VO contributor Fram Dinshaw writes tales from the train.

I jumped into the front seat of a yellow cab soon around 4:30 am in the damp pitch black of the Vancouver fall, in such a hurry that I’d reached the Pacific Central station before realizing with a muttered curse that I’d forgotten my jacket. 

It was still dark when the coach pulled away down Main Street an hour later and headed down Highway 99 towards the American border, with your correspondent now in a grouchy predawn mood having only gotten about two hours of sleep.  That’s how my 1000-mile train-ride to San Francisco began. 

We didn’t get much time to hang around in Seattle as the Coast Starlight pulled out of Union station exactly on time at 9:45 am, whisking us through a morning mist over Puget sound, which then cleared to reveal the industrial city of Tacoma and the Boeing Field King County Airport, where if you look carefully you can see a British Airways Concorde and an AWACs jet parked outside the hangers. 

Sitting next to me in Coach Class was an African-American man wearing a baseball cap returning home to Sacramento after working the oil platforms up in Alaska.  If anything, he seemed even more sleep-deprived and grumpy than I was. 

Yet my mood improved when I noted that Amtrak’s coach class seats had fully extendable leg rests, and much more legroom than on an aeroplane, while on the lower level of the double decker cars, one can find a snack bar and video arcades.   

I however, much preferred the observation car with its wide seats and wider windows, where passengers can settle down with books or their favourite music, mingle, or just watch the world go by as the Coast Starlight trundled on through the forests and small towns of Washington State. 

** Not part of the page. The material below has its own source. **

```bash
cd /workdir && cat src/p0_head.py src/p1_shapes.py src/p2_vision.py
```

By now it was time for lunch in the dining car, a throwback to an earlier age when travel was glamorous and stylish, with flowers and cutlery wrapped in red napkins neatly laid on fresh linen, while your order is taken by an affable red-jacketed waiter, who was kind enough to let me have lunch free after my credit card malfunctioned. 

I was joined by two Seattle natives on their way down to an amateur car race in Monterey, just south of San Francisco on the Pacific coast. 

“I was in the Navy,” said one man, before enjoying an energetic discussion over burgers and sandwiches on the ethics of charging obese passengers for taking up extra seats on aircraft. 

I spent most of the time after that back in the Observation car as we crossed into Oregon over the Columbia River at Portland - Mt Hood’s snow-capped peak visible in the distance - on a crystal clear afternoon. We had a half-hour layover there, not enough time to explore the leafy city. 

Instead, me and my fellow passengers contented ourselves by watching the flat fields of Oregon’s Willamette valley give way to the forested slopes of the Cascades as the sun set in a pink sky. 

Once again at dinner I had company, an old lady from BC heading all the way down to Los Angeles. "I work for an evangelical Christian organization,” she said, adding that she had permanent residence in the US. 

On Amtrak, passengers socialise quite freely, but the etiquette is that you don’t normally exchange names, the implicit understanding being that you’ll never see each other again after the journey’s end. 

I understood this code as darkness fell and I fell asleep back in my coach class seat. My seatmate returning from Alaska was still there, and we exchanged hellos before falling asleep.   

The Coast Starlight ploughed on through night across the California border, a blur of broken sleep and the floodlit station platforms at Dunsmuir, Chico, and Redding. A longer stop at Sacramento, then a pink-yellow dawn over the San Joaquin Valley revealed fields parched brown by summer’s heat and tall Californian palm trees. 

At breakfast the same etiquette - talk as much as you like but don’t exchange names - with a couple from Los Angeles applied once more over a breakfast of scrambled eggs and ‘grits’. 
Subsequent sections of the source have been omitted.